# Preprocessing arrays for fast sorted-subarray queries

Suppose you have an array of \( n \) real numbers (or other totally ordered values that you can compare but not treat as small integers). You want to answer queries that specify a contiguous subarray and return the sorted sequence of values within that subarray. Without any preprocessing you could query a subarray of length \( k \) in time \( O(k\log k) \), by pulling out the subarray and then comparison sorting it. With preprocessing, how much better can we do?

The obvious answer would be to sort the input, and replace each real number by an integer, its position in the sorted sequence. Doing this would allow us to use integer sorting algorithms to handle each query. This works particularly well for long queries (longer than \( n^{\epsilon} \) for some \( \epsilon\gt 0 \)), because then you can use radix sort to answer the query in linear time. But it is still somewhat problematic for shorter queries, where we don't have time to set up and then take down the big arrays used by radix sort, and where other integer sorting algorithms are both less practical than radix sort and slower than linear time.

So here's a trick that works better. For each \( i \) from \( 1 \) to \( \log^* n \), divide the array into sub-arrays of size \( 2^{2^i} \). Sort these subarrays (by merging the smaller subarrays from the next smaller value of \( i \)) and, for each element, write down its position in the sorted subarray; this is a \( 2^i \)-bit binary number. Then, for each element of the whole big array, write down one number, the concatenation of these numbers for all the subarrays. (It works best if the bigger subarrays get more-significant bits of the concatenation.) That way, each of the original inputs gets an index number that is still only \( O(\log n) \) bits long. By doing the recursive array partition top-down instead of bottom-up you can make the number of bits at most \( 2\log n \), and by using a larger base than 2 you can make it at most \( (1+\epsilon)\log n \) for any \( \epsilon\gt 0 \).

Then, to handle any query subarray of length \( k \), decompose the query into at most two of the subarrays of the recursive decomposition above that are both of length \( O(k^2) \). Mask off the higher order bits of the index numbers within those subarrays so that the remaining number of bits is \( O(\log k) \), small enough that radix sort can be used to sort these numbers in linear time. Merge the two sorted subarrays to give the answer to the query.

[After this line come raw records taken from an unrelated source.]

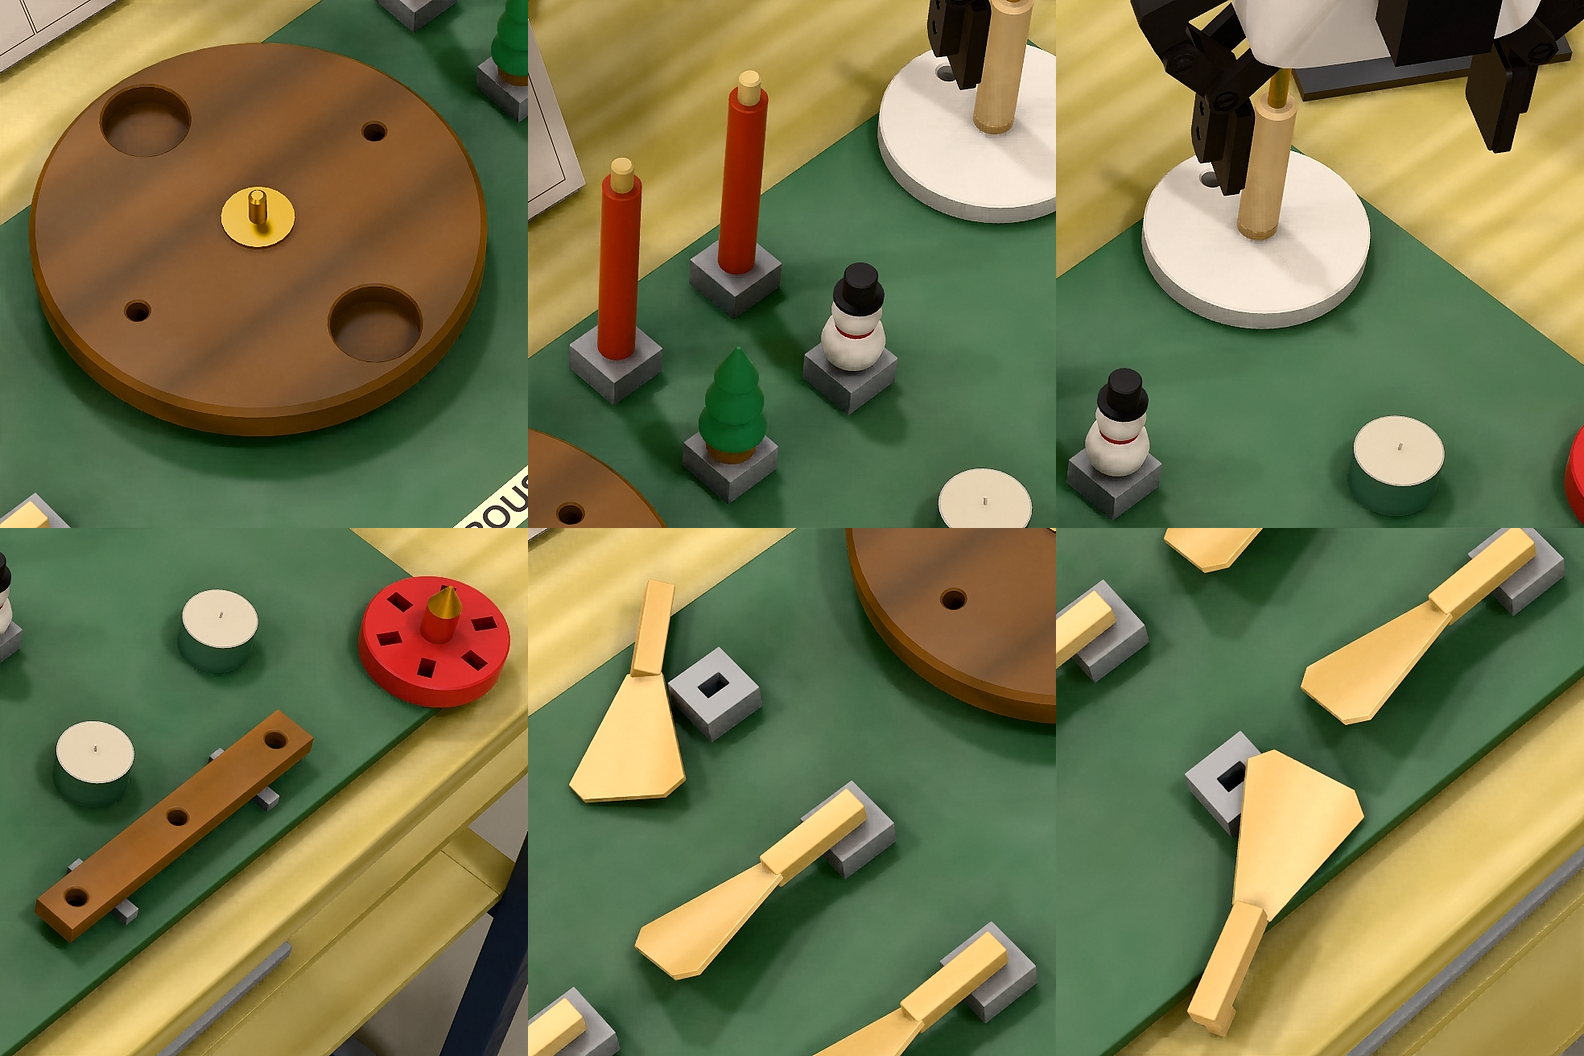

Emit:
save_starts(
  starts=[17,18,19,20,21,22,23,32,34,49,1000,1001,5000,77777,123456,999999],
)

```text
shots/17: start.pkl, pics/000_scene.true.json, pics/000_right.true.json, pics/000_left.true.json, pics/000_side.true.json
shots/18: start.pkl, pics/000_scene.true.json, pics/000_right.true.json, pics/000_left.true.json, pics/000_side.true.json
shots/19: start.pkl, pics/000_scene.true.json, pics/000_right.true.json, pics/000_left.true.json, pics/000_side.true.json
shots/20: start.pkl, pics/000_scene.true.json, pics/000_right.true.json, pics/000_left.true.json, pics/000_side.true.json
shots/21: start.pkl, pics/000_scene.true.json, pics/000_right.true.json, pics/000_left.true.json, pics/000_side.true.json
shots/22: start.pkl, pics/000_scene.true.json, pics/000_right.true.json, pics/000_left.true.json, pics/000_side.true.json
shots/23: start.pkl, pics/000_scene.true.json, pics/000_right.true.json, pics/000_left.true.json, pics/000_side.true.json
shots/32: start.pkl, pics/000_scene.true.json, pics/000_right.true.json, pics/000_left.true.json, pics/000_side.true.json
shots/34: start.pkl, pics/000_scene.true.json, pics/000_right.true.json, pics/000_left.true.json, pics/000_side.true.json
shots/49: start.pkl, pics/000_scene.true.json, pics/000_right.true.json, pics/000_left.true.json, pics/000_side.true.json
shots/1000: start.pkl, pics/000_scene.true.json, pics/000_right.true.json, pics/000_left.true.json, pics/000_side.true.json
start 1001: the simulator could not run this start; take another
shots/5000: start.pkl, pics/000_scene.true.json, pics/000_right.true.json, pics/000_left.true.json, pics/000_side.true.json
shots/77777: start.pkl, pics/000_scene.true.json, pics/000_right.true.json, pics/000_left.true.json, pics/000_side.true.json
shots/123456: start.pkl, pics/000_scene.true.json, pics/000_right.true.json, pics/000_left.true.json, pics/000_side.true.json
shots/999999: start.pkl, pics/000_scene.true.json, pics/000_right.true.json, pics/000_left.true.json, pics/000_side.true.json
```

The time to preprocess the input is \( O(n\log n) \), unsurprising since we have to comparison sort somewhere. But the space for the resulting data structure is only \( O(n) \), and it allows sorted-subarray queries in time linear in the length of the subarray.

### Comments:

**itman**:

**2016-07-14T03:07:24Z**

Clever. From the practical perspective, however, you can use radix sort on floats. It will probably slower, though, compared to the radix sort on ordinal numbers. And in some sense we would treat floats as small numbers, b/c the cost of the radix sort depends on the size of the float (so there is a logarithmic constant anyways). But it might be faster in practice than quick sort.

**11011110**:

**2016-07-14T03:45:15Z**

In the actual application I had in mind for this (though it won't end up going in because it complicates things without actually making a difference to the final result) the numbers to be sorted are not floats, but rationals.

In some architectures floats have the same sort order as integers of the same size, so you can just use integer sorting algorithms on them directly. But even when they don't, as you say it's not hard to adapt the algorithms.

**itman**:

**2016-07-14T03:54:57Z**

ohh, rationals is a different thing.